Monitoring chemical reactions following the addition of TiO2 nanoparticles in white Portland cement pastes

Abstract

Nanoparticles of titanium dioxide (NPs-TiO₂) are used in several industries, with common applications due to their surface photocatalytic effect. An alternative use is the TiO₂ addition to partially replace white Portland cement (WPC) to maintain the reflectivity surface over time. However, although it is known that the TiO₂ addition influences the reaction kinetics of Portland cement, there are still literature controversies about how this material’s physical, chemical, and mineralogical characteristics affect this dynamic. Therefore, this paper aims to monitor the chemical reaction after adding NPs-TiO₂ in WPC suspensions and discuss its effect on the hydration process concerning TiO₂ characteristics and the addition content. For this purpose, two TiO₂ samples with distinct mineralogical characteristics—pure anatase (TiPC105) and a combination of rutile and anatase (TiP25)—were used. The evolution of hydration kinetics was analyzed by calorimetry, while XRD analyzed the suspension’s mineralogy over time, and the hydrated compounds were quantified by thermogravimetry.
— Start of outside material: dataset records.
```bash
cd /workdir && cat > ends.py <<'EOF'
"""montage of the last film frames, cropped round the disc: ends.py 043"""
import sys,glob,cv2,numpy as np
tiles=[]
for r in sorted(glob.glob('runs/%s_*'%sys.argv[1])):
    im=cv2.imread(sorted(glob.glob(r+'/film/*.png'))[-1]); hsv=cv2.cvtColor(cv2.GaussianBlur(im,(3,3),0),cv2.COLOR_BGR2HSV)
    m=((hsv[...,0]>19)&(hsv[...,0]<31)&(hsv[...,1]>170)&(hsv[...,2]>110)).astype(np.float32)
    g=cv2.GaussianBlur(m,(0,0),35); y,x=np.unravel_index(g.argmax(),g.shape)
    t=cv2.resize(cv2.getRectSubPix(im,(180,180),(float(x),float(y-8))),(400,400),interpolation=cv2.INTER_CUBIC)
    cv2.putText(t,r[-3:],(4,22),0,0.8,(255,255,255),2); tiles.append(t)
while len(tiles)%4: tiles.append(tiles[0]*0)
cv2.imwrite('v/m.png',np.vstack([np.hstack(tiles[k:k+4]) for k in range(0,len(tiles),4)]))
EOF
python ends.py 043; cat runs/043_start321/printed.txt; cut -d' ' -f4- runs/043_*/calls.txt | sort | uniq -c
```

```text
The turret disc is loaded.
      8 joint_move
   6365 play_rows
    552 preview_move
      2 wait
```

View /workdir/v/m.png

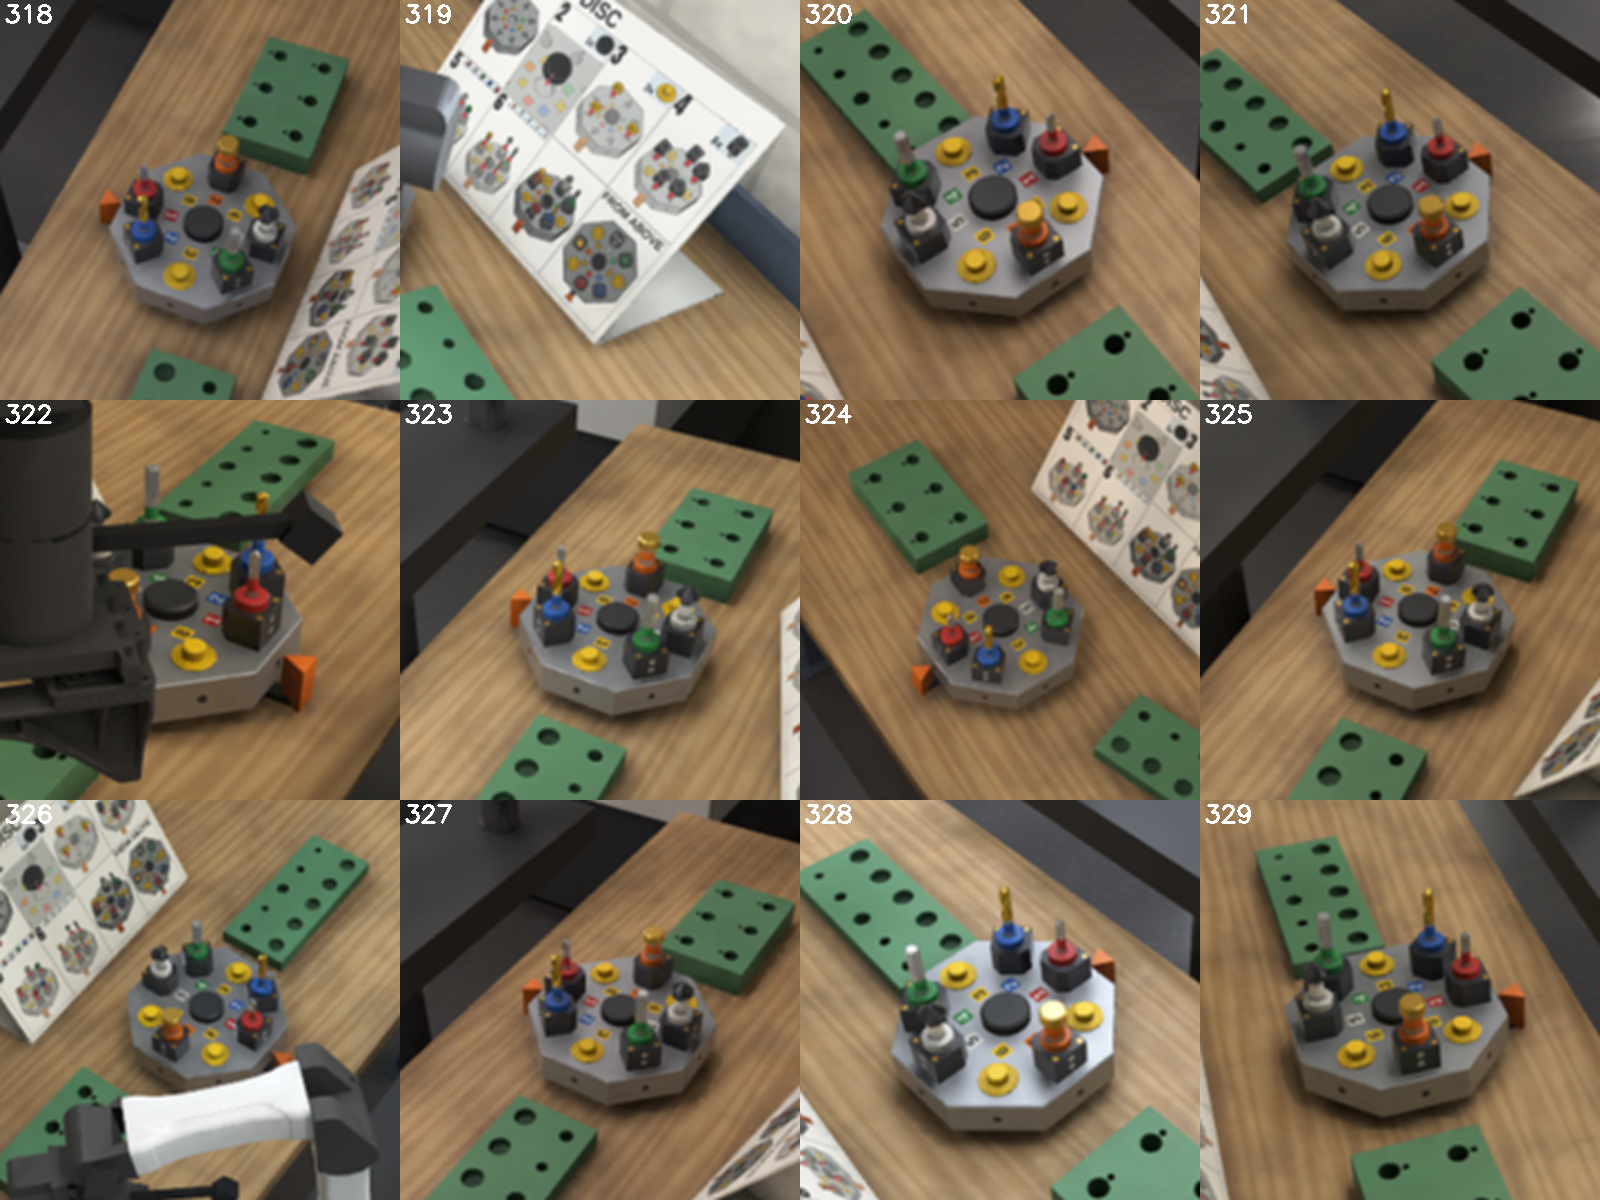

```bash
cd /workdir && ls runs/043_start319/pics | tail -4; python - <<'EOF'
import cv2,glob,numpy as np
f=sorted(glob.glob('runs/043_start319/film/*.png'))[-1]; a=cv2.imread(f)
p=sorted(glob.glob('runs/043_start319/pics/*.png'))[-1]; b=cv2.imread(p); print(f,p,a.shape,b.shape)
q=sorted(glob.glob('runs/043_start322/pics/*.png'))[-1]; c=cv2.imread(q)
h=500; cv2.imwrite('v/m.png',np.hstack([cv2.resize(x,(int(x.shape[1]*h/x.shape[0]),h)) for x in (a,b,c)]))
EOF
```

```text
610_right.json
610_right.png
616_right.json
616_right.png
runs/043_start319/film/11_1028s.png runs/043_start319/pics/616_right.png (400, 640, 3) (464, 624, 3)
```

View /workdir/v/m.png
It was found that the physical characteristics of the particles are more important for the suspension’s reaction kinetics than their mineralogical characteristics. However, in early hydration, adding finer NPs-TiO₂ did not lead to higher heat flow rates due to their tendency to agglomerate, reducing their effective surface area and consequently the area available for the precipitation of new hydrates. After a certain period, however, the trend usually found in literature prevails, with finer particles leading to higher reactivity.